= Miles Kirkpatrick =

American lawyer

Miles W. Kirkpatrick (c. 1919 – May 2, 1998) was an American lawyer, who served as the chairman of the Federal Trade Commission from September 15, 1970 to February 20, 1973. Kirkpatrick is credited with the re-organisation and dramatic improvements in the functioning of FTC.

==Early life==

Kirkpatrick is a native of Easton, Pennsylvania. He graduated from Princeton University and University of Pennsylvania Law School. While studying in Princeton, he majored in philosophy. Later, he participated in the United States Army Air Corps in World War II, but was discharged for medical reasons in 1944.

==Career==

Kirkpatrick became a partner in the Philadelphia law firm Morgan, Lewis & Brockius in 1955 and gained prominence as an antitrust specialist. He headed the antitrust section of America's bar association from 1968 to 1969. In 1969, at the request of president Richard Nixon, he led a bar association commission to look into the FTC. The commission concluded that many high-level employees were do-nothings and incompetent, while FTC was pursuing interest in trivial matters.

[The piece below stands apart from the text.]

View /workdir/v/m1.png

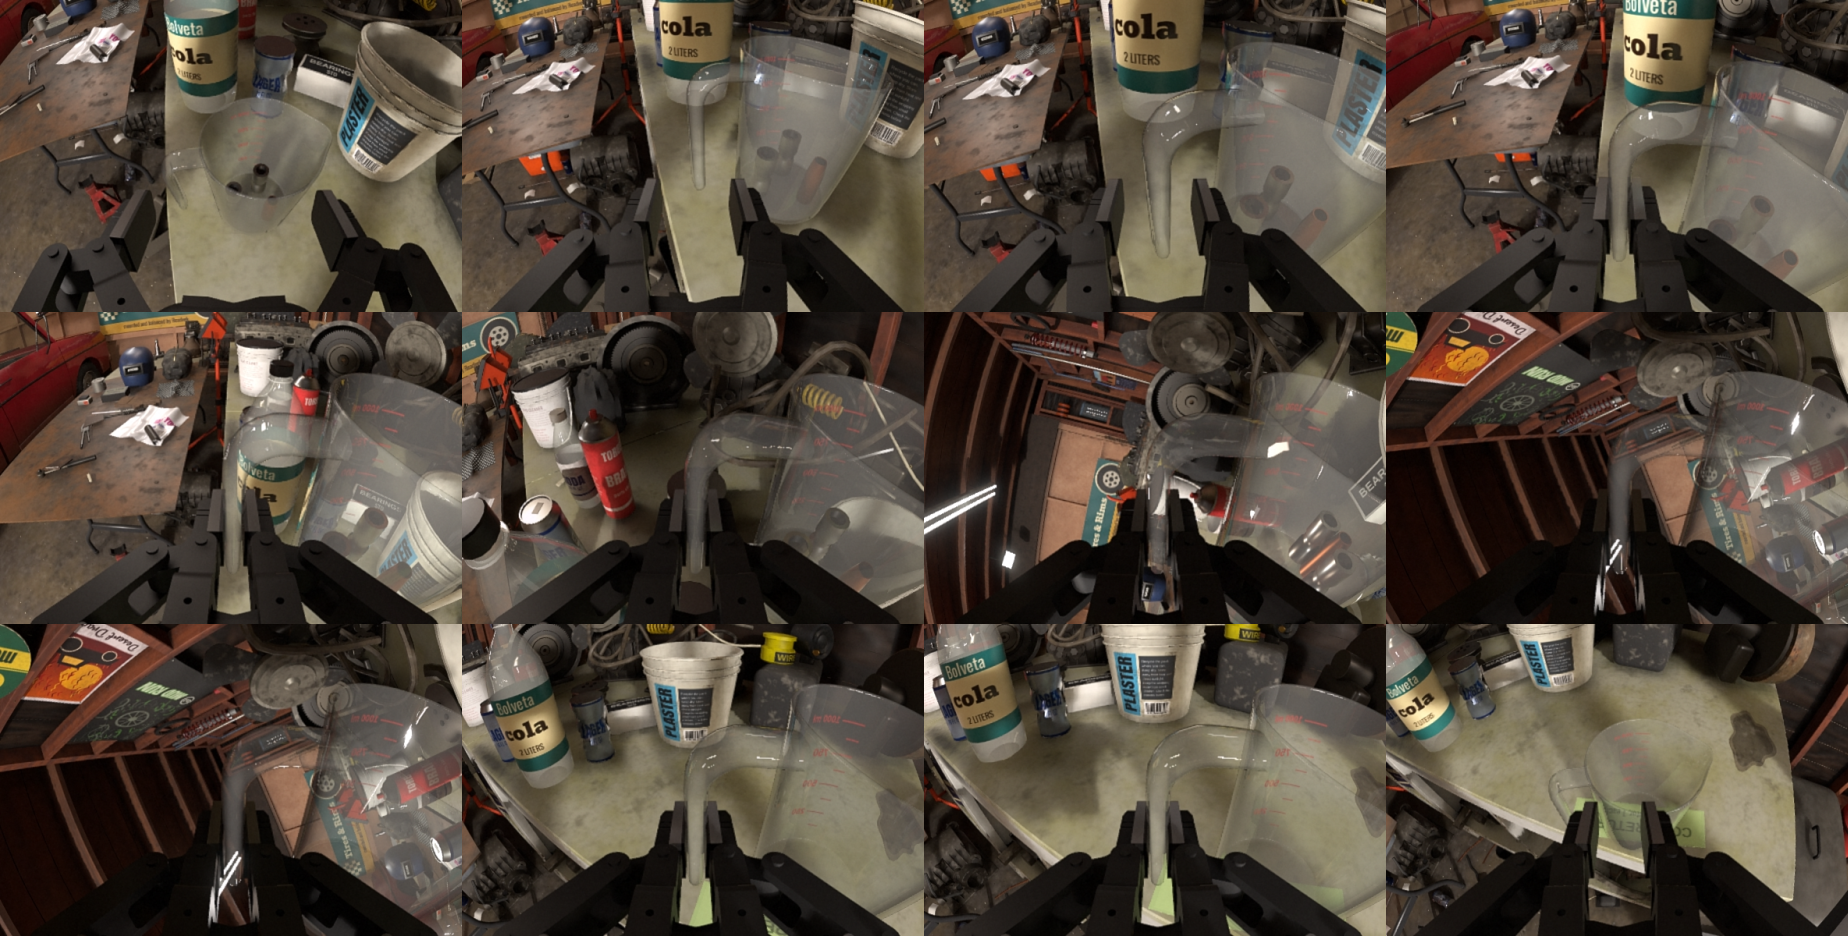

Nixon was impressed by Kirkpatrick and appointed Caspar Weinberger as the chairman of FTC. In 1970, Nixon appointed Miles as the chairman of FTC, while his predecessor Kirkpatrick was appointed the head of office management and budget.

Under Kirkpatrick, the commission prodded manufacturers to back up their claims of advertised safety, performance and therapeutic value. It told Coca-Cola to stop contending that one of their drinks was abundant in vitamin C. The commission also instructed the anti-freeze Zerex to warn that it could damage automative cooling systems.

He resigned early in 1973 to pursue a legal career. It was presumed that Nixon nudged him out of office, although his son confirmed that it was voluntary, as Kirkpatrick thought "he had accomplished all he could."

Kirkpatrick retired from his law firm in 1985. After retirement, he was active in community affairs and was a board of members of Solesbury School.

==Personal life, death, and legacy==

Miles was married to Anne Skerrett for 53 years. Together they had one son, two daughters and eight grandchildren.

Kirkpatrick died at his home in Strafford, Pennsylvania on May 2, 1998 at the age of 79. Following his death, the FTC established the Miles W. Kirkpatrick Award, awarded to individuals who have made "lasting and significant contributions to the FTC".